If the framers of the Constitution could be returned to life, they would no doubt resolve the debate by saying, "We did not create an individual right to gun ownership. Our purpose in crafting the Second Amendment was to promote the maintenance of well-regulated militias in the various states. That's why we wrote it the way we did."

This understanding of the amendment as a collective right prevailed through 130 years of U.S. Supreme Court rulings. Then, in 2008, Justice Antonin Scalia, a self-described "originalist" on the court, joined by his four conservative colleagues, decreed just the opposite — that the Second Amendment grants an individual right.

That view, articulated in D.C. v. Heller, is now the law of the land, making gun violence ever more difficult to control. Ironically, it flies in the face of the amendment's original meaning.

Linguistic and historical evidence makes the framers' intentions clear. Linguistically, the amendment has two parts — a preamble and a main clause. The preamble clearly describes the framers' purpose in enacting the second part.

This is the only amendment in the Bill of Rights that has this kind of structure, and so the founders surely put special stock in it. If they had not meant the right to be a collective one, they could have omitted the preamble and simply written, "The right to keep and bear arms shall not be infringed." But they didn't.

Another indication of this collective meaning is the amendment's use of the term people. That term is found throughout the Constitution and Bill of Rights, beginning with "We the People" in the very first sentence. It occurs eight times in all, each time referring to Americans communally, not individualistically.

When an individual is referenced, the word person is used instead, as in "No Person shall be a Representative who shall not have attained to the Age of twenty-five Years…" (Art. I, Sec. 2). Such use occurs 28 times. Scalia himself acknowledges this distinction (pp. 6-7), if self-contradictorily (cf. p. 5).

In a footnote (p. 4), Scalia justifies his individualist interpretation as follows: "The settled principle of law is that the preamble cannot control the enacting part of the statute in cases where the enacting part is expressed in clear, unambiguous terms."

But as I've shown, the enacting part is not expressed in clear, unambiguous terms. Therefore — as the four dissenting justices argued — the preamble should control the enacting part, giving it a collective meaning.

Does the historical evidence gibe with this interpretation? Indeed it does.

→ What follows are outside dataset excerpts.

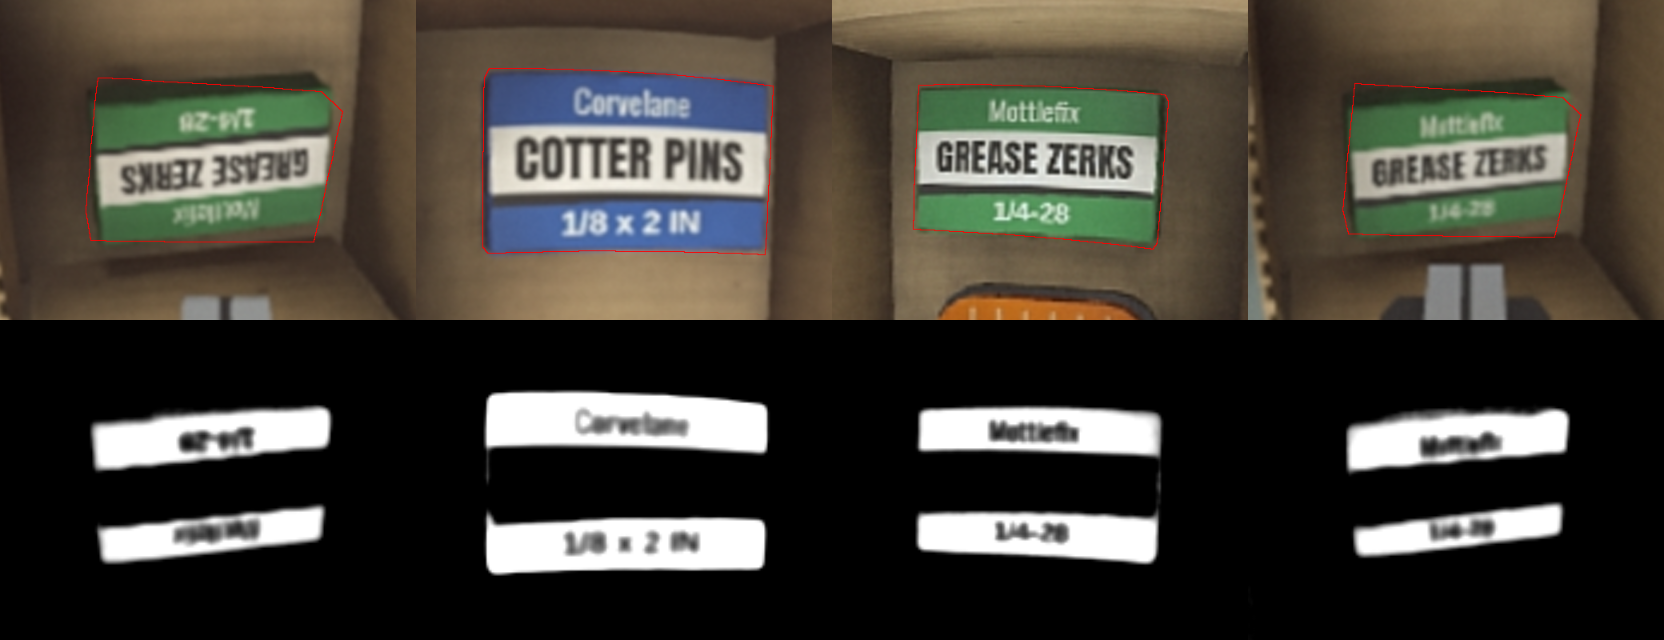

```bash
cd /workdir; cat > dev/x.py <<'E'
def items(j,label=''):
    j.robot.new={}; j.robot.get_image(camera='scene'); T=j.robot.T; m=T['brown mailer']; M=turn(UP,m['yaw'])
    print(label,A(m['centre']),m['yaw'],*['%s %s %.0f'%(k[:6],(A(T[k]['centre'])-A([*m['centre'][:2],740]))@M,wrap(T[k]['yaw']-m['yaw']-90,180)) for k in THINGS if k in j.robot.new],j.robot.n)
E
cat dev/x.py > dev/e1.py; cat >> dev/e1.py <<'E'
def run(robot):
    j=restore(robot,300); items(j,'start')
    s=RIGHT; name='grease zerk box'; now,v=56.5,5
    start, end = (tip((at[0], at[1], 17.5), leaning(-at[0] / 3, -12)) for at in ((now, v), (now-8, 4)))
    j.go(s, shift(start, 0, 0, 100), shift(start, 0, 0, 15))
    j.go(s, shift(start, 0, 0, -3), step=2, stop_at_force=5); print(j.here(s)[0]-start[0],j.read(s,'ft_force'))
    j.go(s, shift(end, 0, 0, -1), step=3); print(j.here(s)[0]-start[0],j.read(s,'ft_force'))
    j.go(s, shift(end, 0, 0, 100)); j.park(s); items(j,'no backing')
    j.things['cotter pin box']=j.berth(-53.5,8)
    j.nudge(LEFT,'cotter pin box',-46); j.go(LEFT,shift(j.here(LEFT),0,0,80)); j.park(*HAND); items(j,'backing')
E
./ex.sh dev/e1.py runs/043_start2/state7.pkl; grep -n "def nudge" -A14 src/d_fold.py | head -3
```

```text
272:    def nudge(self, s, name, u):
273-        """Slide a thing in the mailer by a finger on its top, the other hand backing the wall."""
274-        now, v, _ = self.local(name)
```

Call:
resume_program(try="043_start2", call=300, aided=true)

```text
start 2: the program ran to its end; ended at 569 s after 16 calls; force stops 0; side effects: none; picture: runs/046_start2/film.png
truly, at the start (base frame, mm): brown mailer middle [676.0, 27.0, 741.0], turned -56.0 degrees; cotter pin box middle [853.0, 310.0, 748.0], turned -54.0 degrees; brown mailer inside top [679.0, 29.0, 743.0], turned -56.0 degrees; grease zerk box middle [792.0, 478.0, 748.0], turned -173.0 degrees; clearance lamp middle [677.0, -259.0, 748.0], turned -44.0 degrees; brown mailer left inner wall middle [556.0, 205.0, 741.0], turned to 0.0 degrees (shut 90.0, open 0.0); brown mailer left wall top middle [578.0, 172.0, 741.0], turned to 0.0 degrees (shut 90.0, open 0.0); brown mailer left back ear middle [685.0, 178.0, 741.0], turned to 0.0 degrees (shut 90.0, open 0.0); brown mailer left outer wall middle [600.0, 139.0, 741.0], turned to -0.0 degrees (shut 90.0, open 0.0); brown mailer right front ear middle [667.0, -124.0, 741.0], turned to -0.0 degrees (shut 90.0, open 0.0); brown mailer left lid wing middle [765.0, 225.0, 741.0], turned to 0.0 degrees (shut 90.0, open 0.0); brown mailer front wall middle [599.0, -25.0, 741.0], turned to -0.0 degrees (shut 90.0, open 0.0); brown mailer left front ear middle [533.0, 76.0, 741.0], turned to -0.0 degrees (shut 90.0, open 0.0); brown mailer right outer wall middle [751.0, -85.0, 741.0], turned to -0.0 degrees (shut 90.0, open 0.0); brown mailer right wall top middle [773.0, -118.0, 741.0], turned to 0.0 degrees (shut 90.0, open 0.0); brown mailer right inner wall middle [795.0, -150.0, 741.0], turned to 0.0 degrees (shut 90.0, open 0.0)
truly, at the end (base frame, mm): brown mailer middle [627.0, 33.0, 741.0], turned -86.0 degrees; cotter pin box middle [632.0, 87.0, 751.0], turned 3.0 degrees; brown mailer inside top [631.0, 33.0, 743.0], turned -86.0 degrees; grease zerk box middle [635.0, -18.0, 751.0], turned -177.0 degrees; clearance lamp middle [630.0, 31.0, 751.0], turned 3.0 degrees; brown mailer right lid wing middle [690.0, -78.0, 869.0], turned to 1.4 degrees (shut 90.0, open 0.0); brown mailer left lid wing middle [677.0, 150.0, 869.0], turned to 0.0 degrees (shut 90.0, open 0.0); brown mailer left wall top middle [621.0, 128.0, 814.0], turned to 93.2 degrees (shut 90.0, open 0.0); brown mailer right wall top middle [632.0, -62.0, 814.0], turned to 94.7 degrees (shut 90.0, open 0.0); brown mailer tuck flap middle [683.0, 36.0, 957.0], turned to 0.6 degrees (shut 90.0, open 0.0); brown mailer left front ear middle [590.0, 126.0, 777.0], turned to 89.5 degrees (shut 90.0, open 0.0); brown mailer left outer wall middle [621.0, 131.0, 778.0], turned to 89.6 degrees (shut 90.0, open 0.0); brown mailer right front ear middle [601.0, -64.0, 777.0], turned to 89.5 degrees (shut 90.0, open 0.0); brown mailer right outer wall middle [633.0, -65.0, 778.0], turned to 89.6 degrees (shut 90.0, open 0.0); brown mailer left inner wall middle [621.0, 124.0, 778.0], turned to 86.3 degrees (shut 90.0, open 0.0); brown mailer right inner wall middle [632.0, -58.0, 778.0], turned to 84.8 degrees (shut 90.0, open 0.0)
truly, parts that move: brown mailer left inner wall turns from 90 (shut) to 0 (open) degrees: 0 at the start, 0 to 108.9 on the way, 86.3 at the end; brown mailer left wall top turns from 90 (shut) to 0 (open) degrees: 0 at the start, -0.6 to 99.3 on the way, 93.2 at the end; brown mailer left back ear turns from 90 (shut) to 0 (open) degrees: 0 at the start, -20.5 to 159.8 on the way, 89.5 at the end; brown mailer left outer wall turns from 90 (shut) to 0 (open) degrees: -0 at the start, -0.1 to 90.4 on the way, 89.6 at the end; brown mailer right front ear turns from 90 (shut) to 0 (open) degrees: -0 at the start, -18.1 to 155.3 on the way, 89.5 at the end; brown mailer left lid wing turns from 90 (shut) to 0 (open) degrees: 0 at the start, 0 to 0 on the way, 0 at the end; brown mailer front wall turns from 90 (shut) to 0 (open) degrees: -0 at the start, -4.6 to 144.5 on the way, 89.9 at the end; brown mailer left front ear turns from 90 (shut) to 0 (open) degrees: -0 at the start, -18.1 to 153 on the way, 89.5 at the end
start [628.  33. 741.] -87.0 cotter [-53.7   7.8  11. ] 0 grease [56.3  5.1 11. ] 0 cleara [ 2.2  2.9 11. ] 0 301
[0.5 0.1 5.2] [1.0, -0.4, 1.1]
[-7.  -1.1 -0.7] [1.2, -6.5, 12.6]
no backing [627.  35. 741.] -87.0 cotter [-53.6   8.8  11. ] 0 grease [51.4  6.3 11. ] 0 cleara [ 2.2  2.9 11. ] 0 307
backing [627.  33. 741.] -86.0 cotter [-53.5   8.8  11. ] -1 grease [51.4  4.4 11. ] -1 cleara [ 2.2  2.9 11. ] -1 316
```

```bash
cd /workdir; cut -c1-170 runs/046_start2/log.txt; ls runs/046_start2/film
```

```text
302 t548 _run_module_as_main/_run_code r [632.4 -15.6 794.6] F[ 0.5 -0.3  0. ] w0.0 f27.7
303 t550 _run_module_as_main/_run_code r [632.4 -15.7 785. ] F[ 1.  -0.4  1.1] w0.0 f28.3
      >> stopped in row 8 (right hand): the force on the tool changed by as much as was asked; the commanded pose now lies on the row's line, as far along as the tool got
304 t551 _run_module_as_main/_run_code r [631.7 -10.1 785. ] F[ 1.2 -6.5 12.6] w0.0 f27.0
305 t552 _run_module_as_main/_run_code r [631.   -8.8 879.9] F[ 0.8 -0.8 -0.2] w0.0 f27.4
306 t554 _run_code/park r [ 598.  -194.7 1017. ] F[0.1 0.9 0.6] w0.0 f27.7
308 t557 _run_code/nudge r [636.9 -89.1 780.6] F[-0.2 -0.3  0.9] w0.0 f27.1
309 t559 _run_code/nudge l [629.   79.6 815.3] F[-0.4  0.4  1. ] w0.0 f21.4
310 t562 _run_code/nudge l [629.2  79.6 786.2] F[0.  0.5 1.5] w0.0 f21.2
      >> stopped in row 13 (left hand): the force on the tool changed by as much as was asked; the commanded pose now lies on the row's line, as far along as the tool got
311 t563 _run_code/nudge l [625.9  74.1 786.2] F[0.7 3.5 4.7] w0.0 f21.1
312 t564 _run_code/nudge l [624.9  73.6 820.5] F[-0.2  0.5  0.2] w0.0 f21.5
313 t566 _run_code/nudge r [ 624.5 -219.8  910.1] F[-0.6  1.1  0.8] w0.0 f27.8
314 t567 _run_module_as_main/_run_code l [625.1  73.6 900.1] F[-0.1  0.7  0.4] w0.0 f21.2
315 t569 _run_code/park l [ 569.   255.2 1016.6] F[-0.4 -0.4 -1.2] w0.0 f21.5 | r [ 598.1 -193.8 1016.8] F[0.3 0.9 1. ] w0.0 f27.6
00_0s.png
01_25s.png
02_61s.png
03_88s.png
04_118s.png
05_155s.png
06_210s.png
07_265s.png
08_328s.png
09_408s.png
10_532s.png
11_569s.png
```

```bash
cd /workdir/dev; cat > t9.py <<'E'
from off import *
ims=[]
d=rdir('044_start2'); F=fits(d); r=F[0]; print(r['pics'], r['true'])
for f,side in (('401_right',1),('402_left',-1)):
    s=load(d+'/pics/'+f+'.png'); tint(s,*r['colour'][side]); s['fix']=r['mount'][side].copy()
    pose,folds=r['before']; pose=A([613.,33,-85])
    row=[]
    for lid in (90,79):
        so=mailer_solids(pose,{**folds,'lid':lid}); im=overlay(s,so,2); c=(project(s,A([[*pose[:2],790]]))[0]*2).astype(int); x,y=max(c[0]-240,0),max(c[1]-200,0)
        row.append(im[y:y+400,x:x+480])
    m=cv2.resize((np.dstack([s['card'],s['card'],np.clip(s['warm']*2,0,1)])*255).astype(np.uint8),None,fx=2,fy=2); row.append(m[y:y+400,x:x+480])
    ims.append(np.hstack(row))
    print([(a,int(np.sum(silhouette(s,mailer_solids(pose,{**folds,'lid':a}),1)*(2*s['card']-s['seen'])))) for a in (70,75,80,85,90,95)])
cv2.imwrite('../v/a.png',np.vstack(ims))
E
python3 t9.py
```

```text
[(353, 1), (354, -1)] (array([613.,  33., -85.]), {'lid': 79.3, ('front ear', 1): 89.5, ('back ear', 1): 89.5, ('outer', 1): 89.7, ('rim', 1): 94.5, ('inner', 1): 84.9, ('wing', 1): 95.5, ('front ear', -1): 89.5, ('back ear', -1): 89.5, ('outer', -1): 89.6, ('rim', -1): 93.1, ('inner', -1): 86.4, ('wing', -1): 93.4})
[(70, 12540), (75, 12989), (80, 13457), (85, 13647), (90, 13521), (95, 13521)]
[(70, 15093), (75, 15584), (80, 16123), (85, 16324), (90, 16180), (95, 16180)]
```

In those days there was a clear civic need for our young nation to have "well-regulated militias." According to the framers' writings, citizen militias were a cost-effective way of defending the country from Indians, foreign invasion, insurrections such as Shay's Rebellion in 1787 and other threats without having a large standing army capable of overthrowing the government.

Because citizen militias were essential also to Southern plantation owners in preventing slave uprisings, the inclusion of the Second Amendment was a key political concession to the antifederalists. Earlier drafts of the amendment all included the militia justification.

The framers of the Constitution never intended an individual right to own guns. Unfortunately, they're long gone and five radical revisionists on the Supreme Court — and the NRA — are now in the driver's seat.

Thomas Huckin is a professor of English and writing and adjunct professor of linguistics at the University of Utah, specializing in public discourse analysis.